Narrazioni della parabola di Piero (7)
Caro Piero,
la tua bella, semplice, comprensiva, onesta umanità è stata per noi un dono stupendo e gradito.
Quella tua umanità che sapeva donare con serenità e sapeva suscitare entusiasmo. Quella tua umanità che affascinava i nostri cuori, riempiendoli di speranza in un contesto di profondo scoraggiamento diffuso di fronte al sempre più problematico vivere quotidiano.
“Quale bellezza salverà il mondo?” si chiedeva il cardinale Carlo Maria Martini, in una lettera pastorale rivolta alla sua città, Milano. Era una citazione dal romanzo “L’idiota” di Fëdor Dostoevskij. “Mettersi in ascolto delle domande vere del cuore umano vuol dire cogliere ogni nostalgia della bellezza, per camminare insieme con tutti, alla ricerca della bellezza che salva”, continuava Martini.
Caro Piero,
la tua amicizia, la gratuità dei tuoi doni ci hanno fatto vivere il dono della “Bellezza che salva”.
Il rigo 39 del salmo 105, dove si canta Dio che guida gli ebrei nel deserto, la Chiesa lo traduce: “Distese una nube per proteggerli”. Lo scrittore Erri De Luca invece afferma che va tradotto così: “Stese una nuvola come tappeto”.
Dio spiana in cielo il suo cirro, ed esso, per effetto dell’ombra che produce, forma in terra una traccia.
Dove dirigersi nell’uniformità dell’orizzonte delle banalità del nostro vivere quotidiano? Dobbiamo levare lo sguardo al cirro disteso, la cui ombra si stende in terra come un tappeto, dobbiamo affidarci alla segnaletica celeste.
Ciao Piero,
a me, in ogni caso, piace pensare a te come segno celeste, come visione di ciò che è bene.
Ogni colloquio con te era una sorpresa gradita. Con te vicino non avevo paura di uscire fuori da me stesso e vivere con scioltezza.
Lo so, ho imparato, amico mio. La vita non cambia di molto. È il nostro sguardo che cambia, diventa più largo, capace di scandagliare meglio il senso degli eventi.
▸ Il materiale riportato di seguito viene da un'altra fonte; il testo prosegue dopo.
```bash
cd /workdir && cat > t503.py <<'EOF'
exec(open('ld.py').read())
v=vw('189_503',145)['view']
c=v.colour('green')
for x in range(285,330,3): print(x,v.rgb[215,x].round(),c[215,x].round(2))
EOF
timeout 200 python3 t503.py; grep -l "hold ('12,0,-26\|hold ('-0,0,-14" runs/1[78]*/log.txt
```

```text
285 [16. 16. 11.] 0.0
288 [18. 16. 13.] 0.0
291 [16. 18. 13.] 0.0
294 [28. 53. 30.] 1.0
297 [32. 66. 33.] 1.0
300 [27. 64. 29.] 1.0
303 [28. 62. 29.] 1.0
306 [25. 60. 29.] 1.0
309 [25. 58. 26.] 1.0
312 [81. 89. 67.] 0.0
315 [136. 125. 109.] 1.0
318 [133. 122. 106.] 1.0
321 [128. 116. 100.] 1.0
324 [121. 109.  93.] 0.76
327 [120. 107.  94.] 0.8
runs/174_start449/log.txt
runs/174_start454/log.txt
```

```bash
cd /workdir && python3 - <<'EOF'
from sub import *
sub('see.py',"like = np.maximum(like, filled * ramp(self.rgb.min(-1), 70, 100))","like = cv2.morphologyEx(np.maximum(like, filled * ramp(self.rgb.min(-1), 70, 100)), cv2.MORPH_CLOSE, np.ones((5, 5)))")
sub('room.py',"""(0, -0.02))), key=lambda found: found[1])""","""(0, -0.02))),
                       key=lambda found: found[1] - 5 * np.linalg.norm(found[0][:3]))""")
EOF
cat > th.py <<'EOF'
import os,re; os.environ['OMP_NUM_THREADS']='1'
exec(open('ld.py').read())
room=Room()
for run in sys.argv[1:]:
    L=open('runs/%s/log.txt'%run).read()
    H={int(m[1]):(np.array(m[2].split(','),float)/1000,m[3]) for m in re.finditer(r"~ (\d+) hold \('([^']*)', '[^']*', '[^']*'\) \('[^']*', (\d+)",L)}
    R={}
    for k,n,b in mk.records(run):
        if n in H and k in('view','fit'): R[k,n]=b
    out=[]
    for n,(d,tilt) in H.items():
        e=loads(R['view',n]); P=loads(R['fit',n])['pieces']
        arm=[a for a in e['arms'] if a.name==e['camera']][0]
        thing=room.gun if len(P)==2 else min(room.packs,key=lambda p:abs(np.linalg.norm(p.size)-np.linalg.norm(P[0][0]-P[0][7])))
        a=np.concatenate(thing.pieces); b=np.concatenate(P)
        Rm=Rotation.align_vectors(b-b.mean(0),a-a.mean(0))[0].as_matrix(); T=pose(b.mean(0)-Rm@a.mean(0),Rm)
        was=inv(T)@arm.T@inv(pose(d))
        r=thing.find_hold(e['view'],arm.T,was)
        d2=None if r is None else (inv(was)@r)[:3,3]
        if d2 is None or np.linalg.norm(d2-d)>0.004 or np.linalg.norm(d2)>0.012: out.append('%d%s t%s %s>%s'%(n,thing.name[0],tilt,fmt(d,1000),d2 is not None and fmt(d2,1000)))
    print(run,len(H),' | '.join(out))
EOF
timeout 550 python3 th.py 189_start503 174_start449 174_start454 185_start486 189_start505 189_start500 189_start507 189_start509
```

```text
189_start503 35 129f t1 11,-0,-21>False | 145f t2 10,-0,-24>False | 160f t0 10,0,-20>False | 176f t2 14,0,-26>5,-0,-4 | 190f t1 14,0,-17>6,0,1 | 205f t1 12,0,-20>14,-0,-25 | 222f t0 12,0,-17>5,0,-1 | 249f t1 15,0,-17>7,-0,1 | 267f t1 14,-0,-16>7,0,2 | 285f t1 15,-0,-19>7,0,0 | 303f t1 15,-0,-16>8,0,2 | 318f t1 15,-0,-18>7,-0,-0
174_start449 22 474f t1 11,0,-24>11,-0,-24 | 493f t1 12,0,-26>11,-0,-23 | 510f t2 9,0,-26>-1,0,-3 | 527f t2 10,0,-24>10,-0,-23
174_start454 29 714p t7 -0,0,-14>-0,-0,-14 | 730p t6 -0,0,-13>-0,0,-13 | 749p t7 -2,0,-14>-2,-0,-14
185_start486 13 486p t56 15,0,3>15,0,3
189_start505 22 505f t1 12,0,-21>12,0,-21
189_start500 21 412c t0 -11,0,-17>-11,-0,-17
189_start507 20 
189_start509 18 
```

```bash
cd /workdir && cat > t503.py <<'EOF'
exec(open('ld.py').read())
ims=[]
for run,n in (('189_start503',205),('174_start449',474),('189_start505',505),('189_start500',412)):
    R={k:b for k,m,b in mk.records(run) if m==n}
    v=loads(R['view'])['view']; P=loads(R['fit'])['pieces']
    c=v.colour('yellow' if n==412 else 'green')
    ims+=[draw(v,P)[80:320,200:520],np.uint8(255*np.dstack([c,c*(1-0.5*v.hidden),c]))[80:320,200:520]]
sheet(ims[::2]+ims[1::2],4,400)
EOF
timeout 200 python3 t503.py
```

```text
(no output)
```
Confesso che di amici non ne ho molti. A Voghera ho incontrato te.
All’inizio ti ho guardato diffidente. Stupidamente mi sono chiesto: a cosa servono gli amici? Poi, piano piano, ho cominciato ad accorgermi che gli amici “non servono”, gli amici “sono”, e sono insieme a te.
Ed ecco che, quando riconosci con tutto te stesso, agli uomini e alle donne che ti affiancano, il valore infinito di “essere”, allora ti accorgi che non c’è più spazio per i fantasmi, che i problemi, pur seri e gravi, sono “cose”, non più fantasmi.
Ciao Piero,
il mio male mi pone in bilico nella vita. Potrei raggiungerti in ogni momento. Ti confesso però che non ho alcuna fretta…
Piero, ti voglio bene, ti vorrò sempre un gran bene. Ciao.